Friday Five: the week's top news
- Albert Roux has died at the age of 85 having been unwell ‘for a while’. Roux is credited, along with his late brother Michel, with starting London’s culinary revolution with the opening of Le Gavroche in 1967. His son, Michel Roux Jr, said his father’s sheer love of life and passion for making people happy through his food would be greatly missed. He said: “He was a mentor for so many people in the hospitality industry, and a real inspiration to budding chefs, including me.” In the wake of Albert's death the restaurant industry came together to pay tribute to the hugely influential chef restaurateur, describing him as 'a true titan' of the UK food scene.
- Hospitality venues across England have once again been banned from selling takeaway alcoholic drinks under new national lockdown measures. Prime Minister Boris Johnson announced the restrictions earlier this week, warning that the weeks ahead 'will be the hardest yet' as he once again told people they must stay at home. The lockdown will last for at least seven weeks and be reviewed during the February half term. Hospitality venues will be able to provide food and non-alcoholic drinks for takeaway, click-and-collect and drivethru, subject to a 11pm curfew. All food and drink, including alcohol, can continue to be provided by delivery. The Campaign for Real Ale (CAMRA) has warned that banning hospitality businesses in England from selling takeaway alcoholic drinks during the third national lockdown will be 'a death knell' for many.

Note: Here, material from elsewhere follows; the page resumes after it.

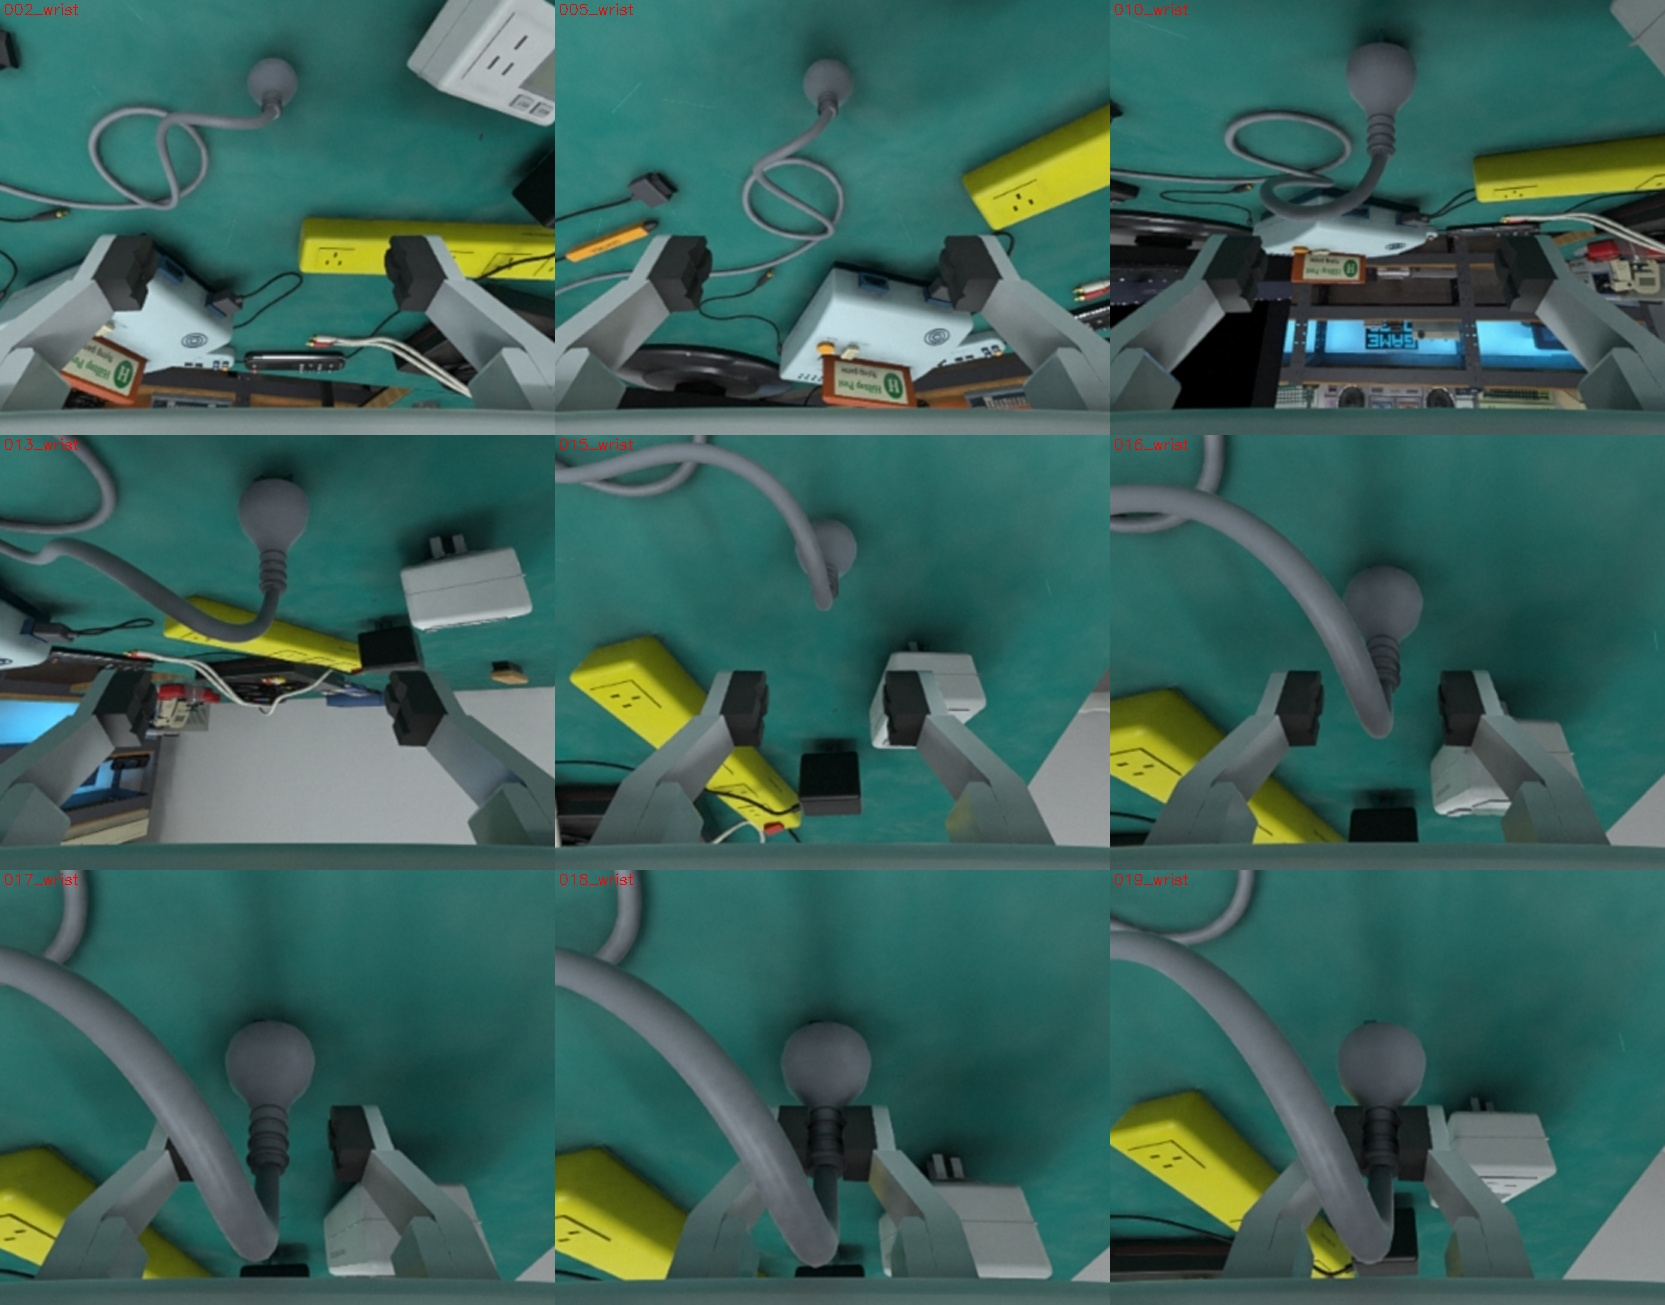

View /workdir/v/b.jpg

- Hospitality businesses will receive a one-off grant worth up to £9,000 as part of a new funding package announced by Chancellor Rishi Sunak. The grants, which will be provided on a per-property basis, will be available in addition to the current monthly grants worth up to £3,000 available to closed businesses. Rateable value will determine the level of grant support available, with £4,000 given to businesses with a rateable value of £15,000 or under; £6,000 for businesses with a rateable value between £15,000 and £51,000; and £9,000 for businesses with a rateable value of over £51,000. Noticeably, however, there remain glaring gaps in the funding available, with concerns over whether suppliers and the self-employed will be able to access any additional cash. A further £594m is also being made available for Local Authorities and the Devolved Administrations to support firms not eligible for the grants, with businesses encouraged to apply to their Local Authorities.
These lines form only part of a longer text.